The middle-left panel compares HETDEX aperture fluxes, flux_aper, with SDSS measurements. Here, the HETDEX values lie significantly above those of SDSS due to the larger aperture area. The middle-right shows the optimal HETDEX [O ii] line flux, flux_oii in the catalog, which can be either from the HETDEX pipeline or the aperture flux measurement. It is assigned flux_aper if it is a positive value and the major axis of the galaxy based on broadband imaging is greater than 2''. Otherwise the line flux measured comes from the flux measured from the HETDEX pipeline. The flag listed as flag_aper is 1 if flux_aper is used, 0 if flux is used, and -1 if it is not relevant, as is the case for LAEs, AGN, stars, and low-z galaxies (LZGs). As shown in the bottom-left of Figure 9, the galaxies in the comparison have a wide range of sizes, so it is not surprising that the HETDEX spatially resolved fluxes are much larger than the fiber fluxes from SDSS.

3.5. Dust Correction

Reported fluxes are provided both as measured at the top of the atmosphere, and corrected for Galactic extinction.
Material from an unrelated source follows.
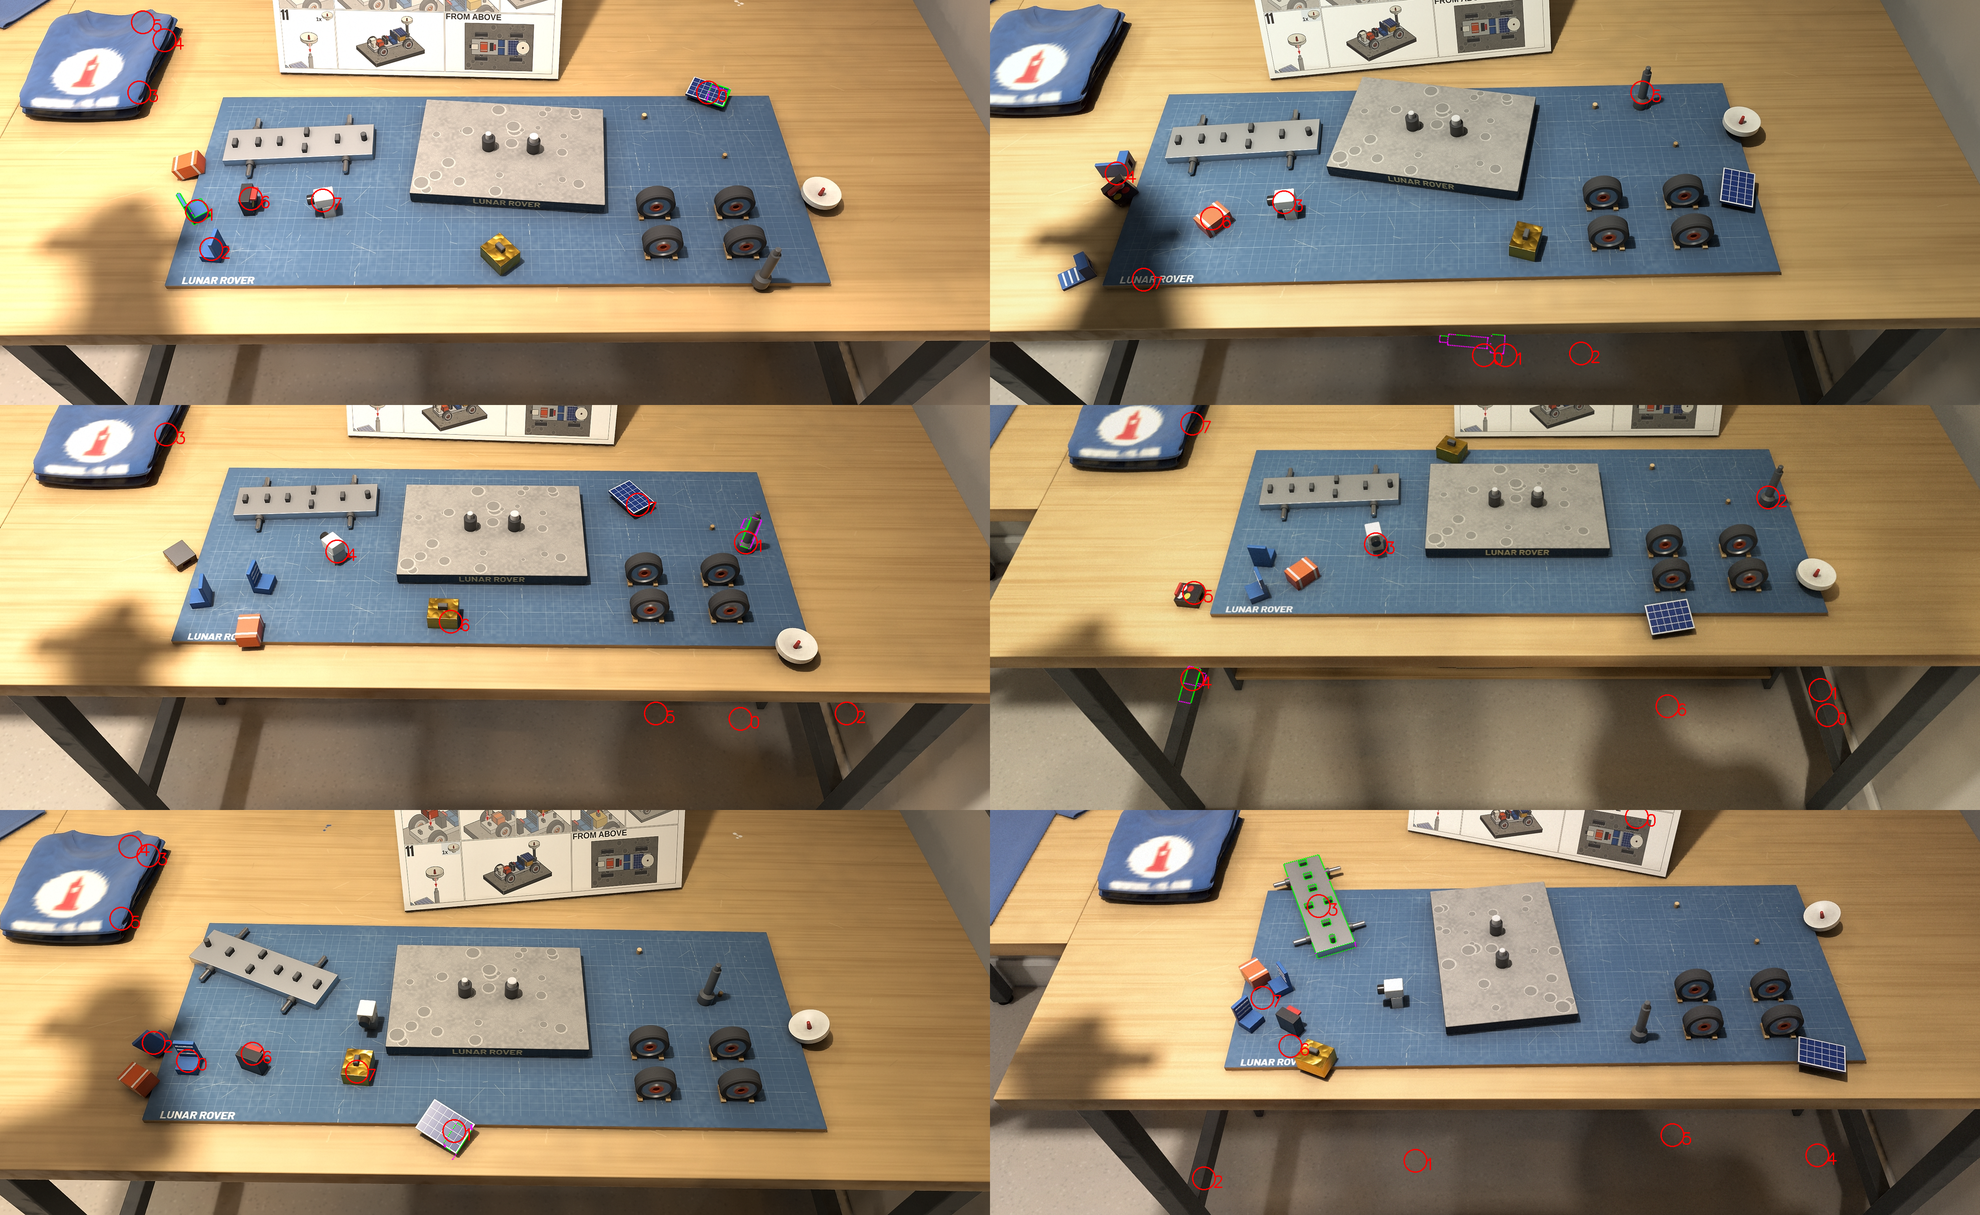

The python software package dustmaps (Green 2018) is employed to access the local Milky Way dust reddening values for each source's coordinates as measured by Schlegel et al. (1998). The software returns the locally measured color excess value, E(BV), based on a source coordinate. We assume the ratio of V-band extinction, AV , to color excess, E(BV), to be RV = 3.1 and apply a factor of 2.742 to measure the local V-band extinction as AV = 2.742 × E(BV) according to the re-calibration using SDSS stars of the Schlegel et al. (1998) maps by Schlafly & Finkbeiner (2011). AV values range from 0.01–1.44 with a median value of 0.04. Dust correction of line fluxes is applied at the central wavelength of the line emission according to the RV = 3.1 extinction curve of Fitzpatrick (1999), implemented using the open-source python software extinction. 28 The measured values are designated with the notation XXX_obs, where XXX_obs can be flux_obs, flux_obs_err, continuum_obs, or continuum_obs_err without any dust correction, while those without the obs suffix have the local dust correction applied. Included source spectra are also offered with and without an applied dust correction. Their format is described further in Section 5.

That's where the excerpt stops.